Ⅱ「食物アレルギー診療ガイドライン2012」の方針
 
日本小児アレルギー学会が、「食物アレルギー診療ガイドライン2012」を2011年に発表しました。これは、「ガイドラインは、その時代の最良の診療を提供するもので、そのためにはその時点で可能な限りのエビデンスを集めて評価し、その結果に基づいた診療指針を示すことが求められる」という考えに基づいて作成されました。ガイドラインは、専門医が最良と考える標準的診療の提示ですが、個々の医師の適切な診療を縛るものではないことも重要な点です。

Ⅲ 食物アレルギーの定義
 
食物を摂取することにより起こる不利益な反応はその機序が様々です。食物アレルギーは免疫学的機序が関与するものをいいます。食物アレルギー以外の不利益な反応としては,食物の毒性、先天性代謝異常症などによる非免疫学的機序によるものなどがあります。

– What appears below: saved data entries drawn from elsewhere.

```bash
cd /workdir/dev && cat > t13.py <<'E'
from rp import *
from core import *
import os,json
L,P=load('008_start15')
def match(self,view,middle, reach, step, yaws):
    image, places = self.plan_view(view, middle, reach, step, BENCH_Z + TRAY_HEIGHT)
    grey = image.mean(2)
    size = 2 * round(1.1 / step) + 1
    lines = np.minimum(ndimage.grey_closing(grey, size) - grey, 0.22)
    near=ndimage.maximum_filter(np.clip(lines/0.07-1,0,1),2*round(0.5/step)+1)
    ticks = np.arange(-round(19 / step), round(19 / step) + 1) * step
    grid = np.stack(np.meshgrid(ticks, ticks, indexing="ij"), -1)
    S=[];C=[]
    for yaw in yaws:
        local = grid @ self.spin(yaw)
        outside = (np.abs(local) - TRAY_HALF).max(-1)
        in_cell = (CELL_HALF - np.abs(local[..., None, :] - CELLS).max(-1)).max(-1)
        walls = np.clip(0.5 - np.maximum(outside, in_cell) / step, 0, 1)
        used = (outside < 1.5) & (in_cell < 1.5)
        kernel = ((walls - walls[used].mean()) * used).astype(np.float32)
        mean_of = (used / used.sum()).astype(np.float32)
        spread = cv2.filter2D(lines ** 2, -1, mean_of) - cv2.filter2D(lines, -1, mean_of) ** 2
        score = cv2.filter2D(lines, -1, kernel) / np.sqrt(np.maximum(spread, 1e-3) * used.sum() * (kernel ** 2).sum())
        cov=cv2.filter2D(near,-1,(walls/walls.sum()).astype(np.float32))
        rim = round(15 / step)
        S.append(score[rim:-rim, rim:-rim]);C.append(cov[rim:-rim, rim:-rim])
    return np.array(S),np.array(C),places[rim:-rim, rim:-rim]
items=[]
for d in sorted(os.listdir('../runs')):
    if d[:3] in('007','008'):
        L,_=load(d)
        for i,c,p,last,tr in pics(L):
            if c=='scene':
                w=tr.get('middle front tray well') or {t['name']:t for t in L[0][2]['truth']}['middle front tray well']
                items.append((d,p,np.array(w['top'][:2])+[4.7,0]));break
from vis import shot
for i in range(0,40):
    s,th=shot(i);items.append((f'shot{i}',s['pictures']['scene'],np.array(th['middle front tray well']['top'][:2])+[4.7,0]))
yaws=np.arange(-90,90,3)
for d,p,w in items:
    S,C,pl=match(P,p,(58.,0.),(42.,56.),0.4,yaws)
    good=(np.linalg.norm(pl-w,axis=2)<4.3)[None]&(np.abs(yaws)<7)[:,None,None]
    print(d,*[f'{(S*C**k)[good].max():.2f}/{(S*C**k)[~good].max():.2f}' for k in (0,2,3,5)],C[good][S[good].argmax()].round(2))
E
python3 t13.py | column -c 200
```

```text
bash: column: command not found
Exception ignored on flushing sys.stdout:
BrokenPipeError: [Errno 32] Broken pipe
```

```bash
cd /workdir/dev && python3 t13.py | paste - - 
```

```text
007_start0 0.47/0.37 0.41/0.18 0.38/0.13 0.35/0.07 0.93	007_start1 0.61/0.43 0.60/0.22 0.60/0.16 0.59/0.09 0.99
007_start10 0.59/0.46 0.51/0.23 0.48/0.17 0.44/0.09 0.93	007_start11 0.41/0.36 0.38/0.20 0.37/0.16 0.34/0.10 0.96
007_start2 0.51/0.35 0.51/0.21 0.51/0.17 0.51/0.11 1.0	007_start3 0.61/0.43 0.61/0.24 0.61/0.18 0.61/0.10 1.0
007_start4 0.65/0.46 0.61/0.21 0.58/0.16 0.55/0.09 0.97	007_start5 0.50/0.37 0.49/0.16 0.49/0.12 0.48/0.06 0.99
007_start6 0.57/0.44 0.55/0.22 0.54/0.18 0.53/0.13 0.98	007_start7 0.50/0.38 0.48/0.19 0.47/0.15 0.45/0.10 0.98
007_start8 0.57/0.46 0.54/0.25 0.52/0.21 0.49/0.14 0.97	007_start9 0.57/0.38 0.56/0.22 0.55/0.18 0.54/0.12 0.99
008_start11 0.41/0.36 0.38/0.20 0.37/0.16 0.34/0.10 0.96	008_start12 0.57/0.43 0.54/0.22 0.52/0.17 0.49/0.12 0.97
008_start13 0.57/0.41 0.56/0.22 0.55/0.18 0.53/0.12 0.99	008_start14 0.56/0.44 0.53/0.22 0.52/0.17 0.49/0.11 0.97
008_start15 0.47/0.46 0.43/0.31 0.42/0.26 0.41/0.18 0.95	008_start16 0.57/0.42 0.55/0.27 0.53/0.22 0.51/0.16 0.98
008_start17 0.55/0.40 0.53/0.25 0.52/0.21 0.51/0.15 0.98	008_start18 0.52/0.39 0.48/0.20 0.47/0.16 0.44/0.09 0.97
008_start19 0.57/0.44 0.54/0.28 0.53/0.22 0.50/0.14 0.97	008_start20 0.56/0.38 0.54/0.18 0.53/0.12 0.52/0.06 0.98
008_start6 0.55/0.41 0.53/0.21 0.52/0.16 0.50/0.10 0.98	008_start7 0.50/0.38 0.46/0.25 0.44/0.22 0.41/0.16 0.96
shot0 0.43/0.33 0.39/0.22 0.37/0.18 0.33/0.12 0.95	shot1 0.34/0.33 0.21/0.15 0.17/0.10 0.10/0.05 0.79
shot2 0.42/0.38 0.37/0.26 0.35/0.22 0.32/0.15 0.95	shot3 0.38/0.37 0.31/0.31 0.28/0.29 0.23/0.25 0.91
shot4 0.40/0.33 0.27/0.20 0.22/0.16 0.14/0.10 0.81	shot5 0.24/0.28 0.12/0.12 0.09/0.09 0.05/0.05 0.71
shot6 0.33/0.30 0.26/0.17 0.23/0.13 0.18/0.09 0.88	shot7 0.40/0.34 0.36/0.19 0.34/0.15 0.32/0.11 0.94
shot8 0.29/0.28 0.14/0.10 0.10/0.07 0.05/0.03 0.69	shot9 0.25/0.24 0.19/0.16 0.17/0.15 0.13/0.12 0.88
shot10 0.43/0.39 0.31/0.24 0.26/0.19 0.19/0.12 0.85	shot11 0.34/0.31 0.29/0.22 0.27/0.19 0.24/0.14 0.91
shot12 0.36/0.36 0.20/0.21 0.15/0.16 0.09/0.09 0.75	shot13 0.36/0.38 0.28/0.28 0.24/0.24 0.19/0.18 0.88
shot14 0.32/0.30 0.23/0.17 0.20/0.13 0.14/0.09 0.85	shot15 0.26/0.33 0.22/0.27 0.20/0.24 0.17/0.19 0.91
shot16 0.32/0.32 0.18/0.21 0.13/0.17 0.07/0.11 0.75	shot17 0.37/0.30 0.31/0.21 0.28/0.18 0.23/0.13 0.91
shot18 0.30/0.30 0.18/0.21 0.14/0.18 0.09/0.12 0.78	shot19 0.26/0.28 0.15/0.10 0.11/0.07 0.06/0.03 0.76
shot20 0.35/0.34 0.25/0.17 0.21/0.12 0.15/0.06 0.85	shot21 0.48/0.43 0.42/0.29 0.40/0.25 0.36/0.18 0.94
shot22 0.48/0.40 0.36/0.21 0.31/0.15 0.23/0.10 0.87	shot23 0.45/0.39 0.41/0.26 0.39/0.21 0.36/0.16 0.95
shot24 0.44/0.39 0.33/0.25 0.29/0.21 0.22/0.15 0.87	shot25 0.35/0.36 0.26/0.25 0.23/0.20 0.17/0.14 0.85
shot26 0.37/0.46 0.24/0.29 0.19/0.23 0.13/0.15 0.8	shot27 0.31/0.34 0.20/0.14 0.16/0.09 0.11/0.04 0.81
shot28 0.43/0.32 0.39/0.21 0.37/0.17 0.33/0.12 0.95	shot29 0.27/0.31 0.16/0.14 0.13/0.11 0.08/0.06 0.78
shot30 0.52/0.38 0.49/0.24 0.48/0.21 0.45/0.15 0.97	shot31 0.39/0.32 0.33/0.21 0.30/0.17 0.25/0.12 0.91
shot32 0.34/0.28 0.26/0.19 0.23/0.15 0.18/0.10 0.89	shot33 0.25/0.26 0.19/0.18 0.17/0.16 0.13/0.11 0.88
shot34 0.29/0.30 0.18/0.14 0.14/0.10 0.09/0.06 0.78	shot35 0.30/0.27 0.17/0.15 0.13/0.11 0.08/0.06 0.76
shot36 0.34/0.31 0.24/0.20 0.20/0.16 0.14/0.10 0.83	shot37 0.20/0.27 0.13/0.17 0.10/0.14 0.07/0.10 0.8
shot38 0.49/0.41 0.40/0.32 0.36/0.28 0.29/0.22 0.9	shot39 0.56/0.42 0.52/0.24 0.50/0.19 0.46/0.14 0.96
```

 「ガイドライン2012」では、「食物アレルギーとは食物によって引き起こされた抗原特異的な免疫学的機序を介して生体にとって不利益な症状が惹起される現象」と定義されています。すなわち、食物の生体への侵入経路を経口摂取だけに限定しないで、経皮や経気道からの侵入や感作によっても食物アレルギーが発症することを明らかにしました。これは、成人の食物アレルギーでは特に重要です。